Army Maj. Nidal Malik Hasan admits pulling out a pistol, shouting "Allahu akbar" (God is great) and opening fire on unarmed people, killing 13 of them. All, he says, in an effort to stop them from going to Afghanistan and killing his fellow Muslims.
Concluding he was on the "wrong side" in America's war, he told jurors at his court-martial that he switched sides.
So, victims and others are demanding, why is the November 2009 attack at Fort Hood being tried as a case of workplace violence and not as an act of terror?
Military law expert Scott L. Silliman says the answer is simple. Because the Uniform Code of Military Justice does not have a punitive article for "terrorism."
"They really didn't have an option," says Silliman, director emeritus of Duke University's Center on Law, Ethics and National Security in Durham, N.C. "He was an active-duty officer. The crime occurred on a military installation. ... It was obvious he was going to face a court-martial."
Victims of the shooting rampage filed a lawsuit last year over the administration's decision to treat the incident as workplace violence. They say that designation has robbed them of benefits and made them ineligible to receive the Purple Heart, awarded to service members wounded in battle.
On Monday, the staff of the magazine National Review launched a petition drive directed at Defense Secretary Chuck Hagel, arguing that the Army psychiatrist should be tried as an enemy combatant for what they consider "an Act of Terror."

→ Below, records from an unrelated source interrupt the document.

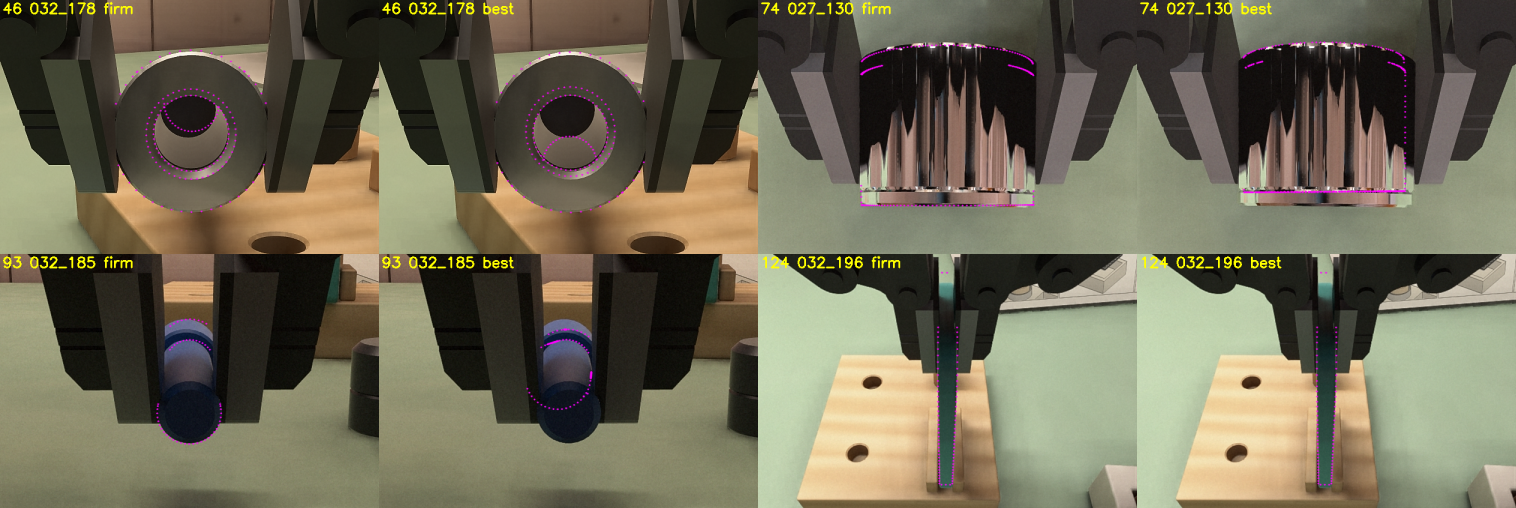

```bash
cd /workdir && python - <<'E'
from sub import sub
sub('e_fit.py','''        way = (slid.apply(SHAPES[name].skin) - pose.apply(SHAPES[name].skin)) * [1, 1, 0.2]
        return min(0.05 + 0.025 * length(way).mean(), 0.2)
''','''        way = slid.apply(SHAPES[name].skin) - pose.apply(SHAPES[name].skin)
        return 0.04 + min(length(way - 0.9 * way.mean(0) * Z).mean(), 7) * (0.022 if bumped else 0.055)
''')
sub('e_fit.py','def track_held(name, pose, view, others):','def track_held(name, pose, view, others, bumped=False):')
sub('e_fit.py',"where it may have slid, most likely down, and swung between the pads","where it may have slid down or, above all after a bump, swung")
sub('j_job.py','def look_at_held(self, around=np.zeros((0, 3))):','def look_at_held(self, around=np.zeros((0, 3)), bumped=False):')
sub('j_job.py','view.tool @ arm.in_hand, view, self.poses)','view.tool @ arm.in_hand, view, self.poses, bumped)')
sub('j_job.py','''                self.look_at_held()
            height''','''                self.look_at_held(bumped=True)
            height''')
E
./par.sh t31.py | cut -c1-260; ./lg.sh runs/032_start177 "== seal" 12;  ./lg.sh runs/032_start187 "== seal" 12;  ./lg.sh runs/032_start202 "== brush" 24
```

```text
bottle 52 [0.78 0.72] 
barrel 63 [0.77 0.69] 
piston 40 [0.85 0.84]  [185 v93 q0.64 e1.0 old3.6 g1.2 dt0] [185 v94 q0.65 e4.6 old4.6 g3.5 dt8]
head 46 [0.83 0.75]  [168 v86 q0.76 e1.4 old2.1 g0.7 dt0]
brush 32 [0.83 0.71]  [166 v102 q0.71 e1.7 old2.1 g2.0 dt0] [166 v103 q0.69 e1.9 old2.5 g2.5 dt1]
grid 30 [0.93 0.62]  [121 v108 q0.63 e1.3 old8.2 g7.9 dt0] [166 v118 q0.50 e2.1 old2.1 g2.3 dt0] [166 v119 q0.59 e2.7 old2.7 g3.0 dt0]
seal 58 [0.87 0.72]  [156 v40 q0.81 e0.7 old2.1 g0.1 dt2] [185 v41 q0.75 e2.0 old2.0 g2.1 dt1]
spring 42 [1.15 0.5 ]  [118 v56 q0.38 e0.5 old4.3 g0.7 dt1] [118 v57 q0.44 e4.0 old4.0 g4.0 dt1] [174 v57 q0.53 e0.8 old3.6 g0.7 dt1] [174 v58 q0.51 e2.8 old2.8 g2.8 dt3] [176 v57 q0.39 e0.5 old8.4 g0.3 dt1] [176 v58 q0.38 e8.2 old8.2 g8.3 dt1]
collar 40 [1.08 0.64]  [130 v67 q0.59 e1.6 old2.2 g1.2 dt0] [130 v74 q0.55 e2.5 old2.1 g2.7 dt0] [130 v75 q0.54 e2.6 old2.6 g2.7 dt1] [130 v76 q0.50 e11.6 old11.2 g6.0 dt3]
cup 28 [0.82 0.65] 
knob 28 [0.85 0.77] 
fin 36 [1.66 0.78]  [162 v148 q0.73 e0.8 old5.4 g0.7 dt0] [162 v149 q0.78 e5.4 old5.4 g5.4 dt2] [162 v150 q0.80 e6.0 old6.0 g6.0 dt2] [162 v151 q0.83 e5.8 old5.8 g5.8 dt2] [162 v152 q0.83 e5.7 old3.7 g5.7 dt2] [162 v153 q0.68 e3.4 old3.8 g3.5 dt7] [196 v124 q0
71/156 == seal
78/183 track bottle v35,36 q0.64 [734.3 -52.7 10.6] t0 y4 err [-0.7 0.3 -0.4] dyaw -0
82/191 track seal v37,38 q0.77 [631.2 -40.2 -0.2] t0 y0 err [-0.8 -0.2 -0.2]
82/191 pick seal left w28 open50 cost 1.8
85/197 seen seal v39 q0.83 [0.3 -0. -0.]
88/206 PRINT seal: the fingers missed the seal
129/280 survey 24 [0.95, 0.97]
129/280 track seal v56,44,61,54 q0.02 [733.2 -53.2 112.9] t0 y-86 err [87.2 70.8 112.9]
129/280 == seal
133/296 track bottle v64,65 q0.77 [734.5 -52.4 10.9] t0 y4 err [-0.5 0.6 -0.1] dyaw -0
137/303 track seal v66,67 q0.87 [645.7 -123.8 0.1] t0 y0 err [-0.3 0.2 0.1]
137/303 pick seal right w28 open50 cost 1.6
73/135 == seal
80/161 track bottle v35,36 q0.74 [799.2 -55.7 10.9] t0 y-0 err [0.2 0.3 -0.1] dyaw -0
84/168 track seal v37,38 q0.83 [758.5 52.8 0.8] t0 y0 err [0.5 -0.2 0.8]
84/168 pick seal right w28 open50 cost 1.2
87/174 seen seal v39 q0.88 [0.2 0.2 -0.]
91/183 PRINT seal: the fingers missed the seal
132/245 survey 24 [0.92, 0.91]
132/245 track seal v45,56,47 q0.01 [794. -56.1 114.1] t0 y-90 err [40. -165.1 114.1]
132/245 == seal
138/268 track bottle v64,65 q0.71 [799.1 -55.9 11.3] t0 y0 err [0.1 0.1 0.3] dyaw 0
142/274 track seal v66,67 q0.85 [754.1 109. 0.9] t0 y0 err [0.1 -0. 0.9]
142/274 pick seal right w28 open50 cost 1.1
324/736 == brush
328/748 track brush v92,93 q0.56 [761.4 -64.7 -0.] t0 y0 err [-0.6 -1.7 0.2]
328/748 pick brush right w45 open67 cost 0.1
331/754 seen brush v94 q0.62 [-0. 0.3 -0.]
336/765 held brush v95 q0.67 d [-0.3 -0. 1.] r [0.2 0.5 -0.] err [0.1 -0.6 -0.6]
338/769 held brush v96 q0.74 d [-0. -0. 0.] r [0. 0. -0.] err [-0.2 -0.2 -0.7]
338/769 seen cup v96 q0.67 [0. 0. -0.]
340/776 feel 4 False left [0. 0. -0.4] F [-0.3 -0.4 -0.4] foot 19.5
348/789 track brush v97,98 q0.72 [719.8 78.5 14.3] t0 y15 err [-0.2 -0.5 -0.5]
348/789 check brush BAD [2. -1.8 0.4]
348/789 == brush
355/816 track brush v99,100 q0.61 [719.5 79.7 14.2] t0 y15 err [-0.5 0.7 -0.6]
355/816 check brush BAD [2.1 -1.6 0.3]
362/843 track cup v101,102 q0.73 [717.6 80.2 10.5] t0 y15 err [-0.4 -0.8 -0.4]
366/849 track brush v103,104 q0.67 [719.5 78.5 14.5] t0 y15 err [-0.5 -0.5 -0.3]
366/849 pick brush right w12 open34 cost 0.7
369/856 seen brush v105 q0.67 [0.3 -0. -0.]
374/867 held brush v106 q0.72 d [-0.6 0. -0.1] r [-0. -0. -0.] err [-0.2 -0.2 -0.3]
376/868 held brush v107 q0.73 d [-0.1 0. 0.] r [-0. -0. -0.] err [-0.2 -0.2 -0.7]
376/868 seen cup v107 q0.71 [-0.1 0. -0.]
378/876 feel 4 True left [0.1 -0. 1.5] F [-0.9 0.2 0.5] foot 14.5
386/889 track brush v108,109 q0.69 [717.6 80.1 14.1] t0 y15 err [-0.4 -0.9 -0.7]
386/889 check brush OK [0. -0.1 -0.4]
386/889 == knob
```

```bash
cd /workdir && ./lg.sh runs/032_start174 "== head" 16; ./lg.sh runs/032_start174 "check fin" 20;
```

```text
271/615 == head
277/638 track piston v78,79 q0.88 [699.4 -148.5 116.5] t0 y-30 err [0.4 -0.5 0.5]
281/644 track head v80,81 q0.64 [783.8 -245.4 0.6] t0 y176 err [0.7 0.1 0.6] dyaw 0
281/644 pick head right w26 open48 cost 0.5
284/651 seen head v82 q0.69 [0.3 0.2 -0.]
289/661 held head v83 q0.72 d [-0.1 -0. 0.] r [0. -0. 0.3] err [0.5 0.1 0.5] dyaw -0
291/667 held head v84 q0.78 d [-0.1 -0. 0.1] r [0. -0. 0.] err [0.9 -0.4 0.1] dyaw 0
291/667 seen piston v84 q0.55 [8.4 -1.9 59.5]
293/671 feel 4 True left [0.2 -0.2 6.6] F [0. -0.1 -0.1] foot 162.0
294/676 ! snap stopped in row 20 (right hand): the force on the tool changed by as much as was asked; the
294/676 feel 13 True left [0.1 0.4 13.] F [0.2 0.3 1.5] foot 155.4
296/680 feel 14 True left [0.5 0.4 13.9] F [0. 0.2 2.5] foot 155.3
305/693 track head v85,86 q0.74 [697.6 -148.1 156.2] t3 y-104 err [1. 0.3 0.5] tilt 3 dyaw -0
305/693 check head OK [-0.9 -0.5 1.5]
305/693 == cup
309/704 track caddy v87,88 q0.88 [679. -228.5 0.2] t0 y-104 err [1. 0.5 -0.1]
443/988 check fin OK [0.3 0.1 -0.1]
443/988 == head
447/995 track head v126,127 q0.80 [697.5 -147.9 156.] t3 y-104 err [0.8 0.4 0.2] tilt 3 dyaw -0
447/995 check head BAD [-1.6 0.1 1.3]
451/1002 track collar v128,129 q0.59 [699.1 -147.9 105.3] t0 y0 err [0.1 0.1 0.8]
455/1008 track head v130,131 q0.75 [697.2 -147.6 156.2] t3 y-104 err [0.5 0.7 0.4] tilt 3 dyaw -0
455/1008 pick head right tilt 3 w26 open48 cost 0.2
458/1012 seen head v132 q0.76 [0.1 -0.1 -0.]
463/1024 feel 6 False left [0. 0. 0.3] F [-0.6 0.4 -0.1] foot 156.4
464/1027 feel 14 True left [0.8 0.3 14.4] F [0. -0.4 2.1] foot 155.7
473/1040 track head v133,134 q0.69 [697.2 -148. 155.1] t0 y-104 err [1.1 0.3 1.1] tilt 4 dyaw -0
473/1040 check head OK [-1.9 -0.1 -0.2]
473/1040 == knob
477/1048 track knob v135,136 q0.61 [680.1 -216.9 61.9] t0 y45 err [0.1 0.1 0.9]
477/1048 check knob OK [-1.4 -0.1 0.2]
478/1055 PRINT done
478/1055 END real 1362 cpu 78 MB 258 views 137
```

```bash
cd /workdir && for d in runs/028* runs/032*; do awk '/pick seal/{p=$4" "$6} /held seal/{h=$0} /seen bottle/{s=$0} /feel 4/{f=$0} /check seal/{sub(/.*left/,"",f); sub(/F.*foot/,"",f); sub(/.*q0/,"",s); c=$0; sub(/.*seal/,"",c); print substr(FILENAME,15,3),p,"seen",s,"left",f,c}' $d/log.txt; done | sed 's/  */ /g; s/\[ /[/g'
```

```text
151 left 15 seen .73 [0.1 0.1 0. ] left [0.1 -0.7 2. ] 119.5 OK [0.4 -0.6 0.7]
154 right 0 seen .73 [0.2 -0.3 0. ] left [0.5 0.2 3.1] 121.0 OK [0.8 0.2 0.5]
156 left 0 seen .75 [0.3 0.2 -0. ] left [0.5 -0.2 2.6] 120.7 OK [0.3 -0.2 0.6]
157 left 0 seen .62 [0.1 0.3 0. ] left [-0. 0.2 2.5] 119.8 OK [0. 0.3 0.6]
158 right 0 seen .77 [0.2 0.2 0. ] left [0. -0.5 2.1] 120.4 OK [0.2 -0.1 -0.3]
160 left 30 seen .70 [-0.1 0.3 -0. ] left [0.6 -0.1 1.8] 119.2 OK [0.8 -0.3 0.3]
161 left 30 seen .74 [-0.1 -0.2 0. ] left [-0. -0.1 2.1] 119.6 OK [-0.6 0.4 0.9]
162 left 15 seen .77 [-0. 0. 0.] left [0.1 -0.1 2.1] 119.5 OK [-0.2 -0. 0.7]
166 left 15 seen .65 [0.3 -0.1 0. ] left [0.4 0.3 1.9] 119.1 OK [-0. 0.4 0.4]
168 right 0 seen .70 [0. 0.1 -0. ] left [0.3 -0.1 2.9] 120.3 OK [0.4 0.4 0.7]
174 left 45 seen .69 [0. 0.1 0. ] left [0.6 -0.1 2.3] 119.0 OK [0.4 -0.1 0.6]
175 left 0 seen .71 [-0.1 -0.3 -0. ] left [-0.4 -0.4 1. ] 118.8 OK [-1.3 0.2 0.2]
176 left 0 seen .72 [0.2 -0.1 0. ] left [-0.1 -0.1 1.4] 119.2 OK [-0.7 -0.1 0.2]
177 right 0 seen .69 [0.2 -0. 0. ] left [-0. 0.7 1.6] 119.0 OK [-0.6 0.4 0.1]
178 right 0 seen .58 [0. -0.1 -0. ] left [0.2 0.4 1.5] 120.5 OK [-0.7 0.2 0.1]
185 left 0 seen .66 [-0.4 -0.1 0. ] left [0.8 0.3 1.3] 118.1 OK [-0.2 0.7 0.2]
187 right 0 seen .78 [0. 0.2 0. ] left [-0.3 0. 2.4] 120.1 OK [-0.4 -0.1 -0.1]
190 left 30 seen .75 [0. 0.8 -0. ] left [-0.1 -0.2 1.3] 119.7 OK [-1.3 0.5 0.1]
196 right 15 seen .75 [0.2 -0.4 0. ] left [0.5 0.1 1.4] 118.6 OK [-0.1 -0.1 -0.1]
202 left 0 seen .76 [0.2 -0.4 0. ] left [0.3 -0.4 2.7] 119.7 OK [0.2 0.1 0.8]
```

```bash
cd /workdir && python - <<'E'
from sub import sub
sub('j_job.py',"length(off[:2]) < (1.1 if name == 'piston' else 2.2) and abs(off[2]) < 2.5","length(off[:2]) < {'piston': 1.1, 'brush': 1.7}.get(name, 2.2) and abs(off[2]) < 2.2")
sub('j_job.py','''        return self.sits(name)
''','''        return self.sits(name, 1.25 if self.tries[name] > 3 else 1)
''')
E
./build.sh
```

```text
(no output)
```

"By not designating this event as such an act, it disrespects the lives of the 13 who lost their lives that day, and dozens more who were injured," the petition reads. "This is outrageous and I call on you to change the official designation now" before proceedings against Hasan go further.
While Silliman understands the outrage, he says transferring the case to civil courts - where a terror charge could attach - was just not possible.
"It would have been totally unprecedented to have that sort of thing occur," says Silliman, who has served as senior attorney at two large military installations and three major Air Force commands. "Now, if the crime had occurred off the post, then there might have been what we call concurrent jurisdiction between the civilian authorities and the military authorities."
Why can't the administration call this an act of terror without charging Hasan as a terrorist? According to a widely quoted Pentagon position paper opposing Purple Hearts for the victims that would allow the defense to argue that Hasan "cannot receive a fair trial because a branch of government has indirectly declared that Major Hasan is a terrorist - that he is criminally culpable."
Reed Rubinstein, one of the attorneys representing a number of the shooting victims and their families, calls that argument "disingenuous."
The National Counterterrorism Center and State Department both counted the incident among terror attacks that year, he notes. The White House and Department of Defense have balked, he argues, because too many people didn't heed warning signs that Hasan was becoming increasingly radical leading up to his deployment to Afghanistan.